Erickson will resume his quest to become the first coach to win a national championship at two schools. Both he and Spurrier, now in his third season at South Carolina, returned to college football at schools with lower profiles than where they won their titles.
That isn't the case for the third coach looking for the national championship double. You may have missed this, but NASA reported the astronauts on the space shuttle last spring made contact with what can only be described as beings from another galaxy.
The leader of the aliens said, "We come in peace," followed by, "So how do you think Nick Saban will do at Alabama?"
The public is reacting to the new Crimson Tide coach as if he is the Barry Bonds of college football -- beloved at home for what his fans believe he is going to do, hated on the road for his intimidating attitude and for what his detractors believe he did (bend NCAA recruiting rules). I made this comparison from the dais at a charity dinner in Mobile, Ala., last month, and the chill that washed over me didn't come from the air conditioning.
Saban will attempt to prove that he can remake in Tuscaloosa what he built in Baton Rouge, much like another member of the national championship fraternity. Bobby Bowden is attempting to remake at Florida State what he built at, um, Florida State. Bowden rebuilt his offensive staff, bringing in four new coaches led by Saban's former offensive coordinator, Jimbo Fisher, to jump-start an offense that has been dead for a couple of years.

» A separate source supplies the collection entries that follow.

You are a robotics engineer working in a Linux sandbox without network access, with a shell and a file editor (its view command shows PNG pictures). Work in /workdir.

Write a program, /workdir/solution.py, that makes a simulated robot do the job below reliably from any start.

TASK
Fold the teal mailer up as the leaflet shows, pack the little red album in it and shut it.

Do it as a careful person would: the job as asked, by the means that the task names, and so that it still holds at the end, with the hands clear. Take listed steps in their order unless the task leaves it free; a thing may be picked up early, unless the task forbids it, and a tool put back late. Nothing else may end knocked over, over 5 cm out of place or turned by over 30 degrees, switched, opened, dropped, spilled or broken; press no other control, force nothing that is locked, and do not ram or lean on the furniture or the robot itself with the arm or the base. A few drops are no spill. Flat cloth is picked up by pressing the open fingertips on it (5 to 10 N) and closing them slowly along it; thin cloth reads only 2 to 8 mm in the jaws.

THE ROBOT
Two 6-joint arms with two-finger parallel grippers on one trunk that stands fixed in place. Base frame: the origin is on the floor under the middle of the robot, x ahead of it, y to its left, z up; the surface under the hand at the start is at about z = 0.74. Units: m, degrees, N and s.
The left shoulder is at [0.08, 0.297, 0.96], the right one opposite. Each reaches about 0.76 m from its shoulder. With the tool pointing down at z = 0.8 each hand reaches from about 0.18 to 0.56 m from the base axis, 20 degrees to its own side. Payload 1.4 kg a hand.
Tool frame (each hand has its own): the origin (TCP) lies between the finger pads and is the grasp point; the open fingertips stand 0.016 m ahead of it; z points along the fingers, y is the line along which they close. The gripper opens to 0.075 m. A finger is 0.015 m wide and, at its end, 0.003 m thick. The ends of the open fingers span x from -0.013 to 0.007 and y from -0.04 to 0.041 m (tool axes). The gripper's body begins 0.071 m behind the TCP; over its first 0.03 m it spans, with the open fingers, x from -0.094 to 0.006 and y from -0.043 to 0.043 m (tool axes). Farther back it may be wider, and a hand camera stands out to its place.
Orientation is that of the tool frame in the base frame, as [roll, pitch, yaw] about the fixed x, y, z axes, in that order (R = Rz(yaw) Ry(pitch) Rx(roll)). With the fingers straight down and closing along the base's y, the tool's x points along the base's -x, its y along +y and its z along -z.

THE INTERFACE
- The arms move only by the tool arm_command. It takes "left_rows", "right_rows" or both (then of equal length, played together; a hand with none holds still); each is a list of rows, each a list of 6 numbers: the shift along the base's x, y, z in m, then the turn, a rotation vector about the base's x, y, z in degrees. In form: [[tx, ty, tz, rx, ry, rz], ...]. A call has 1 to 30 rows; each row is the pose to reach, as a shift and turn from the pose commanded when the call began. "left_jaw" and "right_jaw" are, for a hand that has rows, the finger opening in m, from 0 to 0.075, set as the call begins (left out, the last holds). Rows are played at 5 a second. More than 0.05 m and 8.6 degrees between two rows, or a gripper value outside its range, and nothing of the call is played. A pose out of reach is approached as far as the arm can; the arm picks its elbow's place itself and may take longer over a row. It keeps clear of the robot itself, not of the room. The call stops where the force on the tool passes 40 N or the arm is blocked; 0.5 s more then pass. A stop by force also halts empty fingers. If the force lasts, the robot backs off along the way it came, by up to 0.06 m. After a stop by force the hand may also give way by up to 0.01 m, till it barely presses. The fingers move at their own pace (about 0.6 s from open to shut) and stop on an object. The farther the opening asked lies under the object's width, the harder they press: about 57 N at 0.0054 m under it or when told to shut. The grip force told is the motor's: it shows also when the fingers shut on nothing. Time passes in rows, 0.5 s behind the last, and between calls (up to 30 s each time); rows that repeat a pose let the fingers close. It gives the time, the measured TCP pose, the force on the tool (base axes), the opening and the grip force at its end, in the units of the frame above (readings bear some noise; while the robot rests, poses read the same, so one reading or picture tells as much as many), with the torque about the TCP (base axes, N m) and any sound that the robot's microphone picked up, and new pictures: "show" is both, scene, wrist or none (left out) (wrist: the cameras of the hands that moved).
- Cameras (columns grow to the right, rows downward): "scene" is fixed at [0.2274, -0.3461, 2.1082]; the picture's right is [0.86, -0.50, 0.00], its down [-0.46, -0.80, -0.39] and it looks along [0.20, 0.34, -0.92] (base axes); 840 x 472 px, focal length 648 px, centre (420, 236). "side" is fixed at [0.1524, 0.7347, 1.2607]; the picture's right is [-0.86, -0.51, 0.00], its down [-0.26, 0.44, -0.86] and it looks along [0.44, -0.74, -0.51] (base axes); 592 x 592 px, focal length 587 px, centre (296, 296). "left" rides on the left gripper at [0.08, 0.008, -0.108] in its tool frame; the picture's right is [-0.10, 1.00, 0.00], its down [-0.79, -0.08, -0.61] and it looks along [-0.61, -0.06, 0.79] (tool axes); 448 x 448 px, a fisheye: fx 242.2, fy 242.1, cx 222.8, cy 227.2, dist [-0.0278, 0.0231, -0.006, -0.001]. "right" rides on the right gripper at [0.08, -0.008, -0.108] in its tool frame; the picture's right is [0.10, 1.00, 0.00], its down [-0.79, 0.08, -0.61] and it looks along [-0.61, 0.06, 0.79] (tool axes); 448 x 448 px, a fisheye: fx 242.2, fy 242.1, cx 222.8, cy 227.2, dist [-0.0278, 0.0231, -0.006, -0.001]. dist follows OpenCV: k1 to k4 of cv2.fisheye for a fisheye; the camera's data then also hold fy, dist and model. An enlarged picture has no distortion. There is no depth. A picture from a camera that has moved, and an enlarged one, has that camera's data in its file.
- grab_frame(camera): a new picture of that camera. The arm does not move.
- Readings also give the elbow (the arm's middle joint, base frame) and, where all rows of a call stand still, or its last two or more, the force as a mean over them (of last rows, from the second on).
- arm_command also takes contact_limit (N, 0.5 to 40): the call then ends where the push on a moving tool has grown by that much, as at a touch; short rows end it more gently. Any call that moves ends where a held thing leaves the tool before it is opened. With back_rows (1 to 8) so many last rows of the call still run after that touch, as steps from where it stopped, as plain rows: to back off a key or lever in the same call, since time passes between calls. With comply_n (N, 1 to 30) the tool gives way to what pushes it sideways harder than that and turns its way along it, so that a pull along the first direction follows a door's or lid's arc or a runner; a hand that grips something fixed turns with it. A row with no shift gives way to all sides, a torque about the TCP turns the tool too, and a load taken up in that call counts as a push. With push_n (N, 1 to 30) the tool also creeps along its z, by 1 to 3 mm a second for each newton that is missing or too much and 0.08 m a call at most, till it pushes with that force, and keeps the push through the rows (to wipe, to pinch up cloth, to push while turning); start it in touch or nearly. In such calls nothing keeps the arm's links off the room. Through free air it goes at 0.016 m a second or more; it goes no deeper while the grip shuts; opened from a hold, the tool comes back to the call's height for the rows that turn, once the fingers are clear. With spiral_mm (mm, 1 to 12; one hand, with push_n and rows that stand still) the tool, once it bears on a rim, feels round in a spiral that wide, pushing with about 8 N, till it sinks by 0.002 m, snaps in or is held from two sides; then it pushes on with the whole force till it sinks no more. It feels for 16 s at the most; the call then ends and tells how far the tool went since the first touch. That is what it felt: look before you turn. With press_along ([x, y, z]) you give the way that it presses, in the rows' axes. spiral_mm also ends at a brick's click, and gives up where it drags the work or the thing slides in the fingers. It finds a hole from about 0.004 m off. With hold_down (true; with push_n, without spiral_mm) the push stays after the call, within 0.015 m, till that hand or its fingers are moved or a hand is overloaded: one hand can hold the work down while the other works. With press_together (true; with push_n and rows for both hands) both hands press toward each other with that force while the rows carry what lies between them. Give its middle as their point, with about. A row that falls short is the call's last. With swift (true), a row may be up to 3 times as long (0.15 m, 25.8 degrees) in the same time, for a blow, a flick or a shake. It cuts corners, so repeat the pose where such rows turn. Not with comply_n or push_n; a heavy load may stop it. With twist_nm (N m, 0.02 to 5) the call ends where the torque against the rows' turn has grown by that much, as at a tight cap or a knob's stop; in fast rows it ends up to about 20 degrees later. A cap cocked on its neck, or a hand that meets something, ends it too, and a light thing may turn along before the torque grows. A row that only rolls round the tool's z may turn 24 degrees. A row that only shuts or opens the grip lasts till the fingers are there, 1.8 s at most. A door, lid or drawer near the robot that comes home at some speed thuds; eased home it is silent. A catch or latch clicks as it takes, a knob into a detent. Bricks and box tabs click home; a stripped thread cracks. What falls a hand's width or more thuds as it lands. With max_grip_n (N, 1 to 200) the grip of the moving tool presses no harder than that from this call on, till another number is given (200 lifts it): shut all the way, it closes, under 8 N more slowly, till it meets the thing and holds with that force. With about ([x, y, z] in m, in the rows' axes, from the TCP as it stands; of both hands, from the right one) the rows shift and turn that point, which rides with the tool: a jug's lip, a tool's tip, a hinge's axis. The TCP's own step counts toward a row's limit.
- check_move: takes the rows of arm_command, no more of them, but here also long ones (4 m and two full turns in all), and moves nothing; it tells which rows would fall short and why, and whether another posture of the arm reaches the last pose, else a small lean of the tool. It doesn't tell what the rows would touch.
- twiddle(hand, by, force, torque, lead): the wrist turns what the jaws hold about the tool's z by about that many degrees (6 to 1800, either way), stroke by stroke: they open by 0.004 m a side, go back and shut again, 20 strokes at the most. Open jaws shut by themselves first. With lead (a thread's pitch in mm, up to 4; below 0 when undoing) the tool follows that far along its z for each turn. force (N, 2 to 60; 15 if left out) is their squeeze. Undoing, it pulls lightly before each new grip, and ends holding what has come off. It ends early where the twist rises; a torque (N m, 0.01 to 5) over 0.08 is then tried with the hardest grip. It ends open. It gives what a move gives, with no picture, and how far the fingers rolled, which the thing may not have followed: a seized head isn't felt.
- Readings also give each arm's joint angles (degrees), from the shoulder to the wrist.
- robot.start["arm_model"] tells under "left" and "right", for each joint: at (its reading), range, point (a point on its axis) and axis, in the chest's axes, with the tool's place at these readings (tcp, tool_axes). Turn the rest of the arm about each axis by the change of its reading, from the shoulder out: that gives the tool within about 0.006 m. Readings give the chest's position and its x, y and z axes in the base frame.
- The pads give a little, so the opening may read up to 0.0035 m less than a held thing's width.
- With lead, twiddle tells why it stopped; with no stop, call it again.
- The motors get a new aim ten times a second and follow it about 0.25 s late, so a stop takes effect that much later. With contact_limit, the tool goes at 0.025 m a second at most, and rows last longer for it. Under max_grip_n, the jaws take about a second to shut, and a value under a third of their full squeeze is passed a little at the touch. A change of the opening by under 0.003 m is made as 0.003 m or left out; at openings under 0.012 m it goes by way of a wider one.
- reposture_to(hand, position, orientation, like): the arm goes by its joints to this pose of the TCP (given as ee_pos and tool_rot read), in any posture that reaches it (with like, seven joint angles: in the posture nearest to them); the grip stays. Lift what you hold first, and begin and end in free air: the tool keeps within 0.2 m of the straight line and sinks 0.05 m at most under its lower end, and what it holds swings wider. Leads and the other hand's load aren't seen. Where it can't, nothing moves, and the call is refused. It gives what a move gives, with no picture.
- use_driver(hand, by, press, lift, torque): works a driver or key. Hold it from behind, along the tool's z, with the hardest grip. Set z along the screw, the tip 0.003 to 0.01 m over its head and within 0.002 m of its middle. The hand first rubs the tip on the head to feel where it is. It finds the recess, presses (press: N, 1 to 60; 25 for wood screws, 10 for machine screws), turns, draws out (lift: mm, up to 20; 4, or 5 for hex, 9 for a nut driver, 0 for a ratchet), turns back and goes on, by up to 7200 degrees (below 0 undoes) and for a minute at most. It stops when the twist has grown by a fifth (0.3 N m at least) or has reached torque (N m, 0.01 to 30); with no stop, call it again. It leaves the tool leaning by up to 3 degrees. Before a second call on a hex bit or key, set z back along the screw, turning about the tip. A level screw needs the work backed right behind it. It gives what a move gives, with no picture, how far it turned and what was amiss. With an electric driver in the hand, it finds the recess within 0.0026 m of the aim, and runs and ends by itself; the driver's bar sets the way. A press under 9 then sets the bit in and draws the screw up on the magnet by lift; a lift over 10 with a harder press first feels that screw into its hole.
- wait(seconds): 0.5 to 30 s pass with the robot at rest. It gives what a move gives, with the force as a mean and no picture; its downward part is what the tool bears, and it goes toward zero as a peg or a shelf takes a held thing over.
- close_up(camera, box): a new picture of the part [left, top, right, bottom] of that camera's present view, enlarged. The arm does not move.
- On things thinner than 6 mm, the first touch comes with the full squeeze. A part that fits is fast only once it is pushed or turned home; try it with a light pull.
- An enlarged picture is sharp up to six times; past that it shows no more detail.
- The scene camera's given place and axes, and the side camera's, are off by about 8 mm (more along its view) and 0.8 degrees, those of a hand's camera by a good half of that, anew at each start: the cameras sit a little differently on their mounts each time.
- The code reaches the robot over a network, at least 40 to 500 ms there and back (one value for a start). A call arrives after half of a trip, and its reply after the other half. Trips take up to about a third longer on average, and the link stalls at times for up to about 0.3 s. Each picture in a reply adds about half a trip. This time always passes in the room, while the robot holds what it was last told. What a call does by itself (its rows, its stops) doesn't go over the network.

The Atlantic Coast Conference is expected to show new signs of life, too. That is said with no disrespect toward last season's champion, Wake Forest, which provided one of the best story lines of 2007. The Demon Deacons begin this season in their customary position, overshadowed by the Virginia Techs, Miamis and Florida States.
It's not that Wake will find it difficult to duplicate its success in 2007 as much as the feeling that success engendered. Surprising success is the narcotic of sport. It never feels quite so euphoric the next time. Big East commissioner Mike Tranghese has figured this out. He refers to 2007, when a league looked down upon by fans and foes alike took three undefeated teams into November, as "Cinderella."
The fairy tale may be over, but the Big East has four genuine Heisman Trophy candidates in Louisville quarterback Brian Brohm, West Virginia tailback Steve Slaton and quarterback Pat White, and Rutgers tailback Ray Rice. Rutgers, as did Wake Forest and, of course, Boise State, proved last season that the have-nots in college football occasionally have quite a lot.
The Broncos' rousing 43-42 overtime victory over Oklahoma in the Fiesta Bowl has raised the profile of all schools in conferences that don't get automatic BCS bids. This season, TCU and Hawaii are the preseason favorites to burst through the BCS doors and earn an at-large bid. The Warriors return 14 starters from an 11-3 team, including quarterback Colt Brennan.
Brennan not only broke the single-season record with 58 touchdown passes in 2007, but he also led Division I-A in passing efficiency (186.0). The senior is expected to contend for the Heisman Trophy, and neither his success nor the rise of his team should come as any surprise in the 2007 season.
After all, Hawaii is the southernmost team in the country.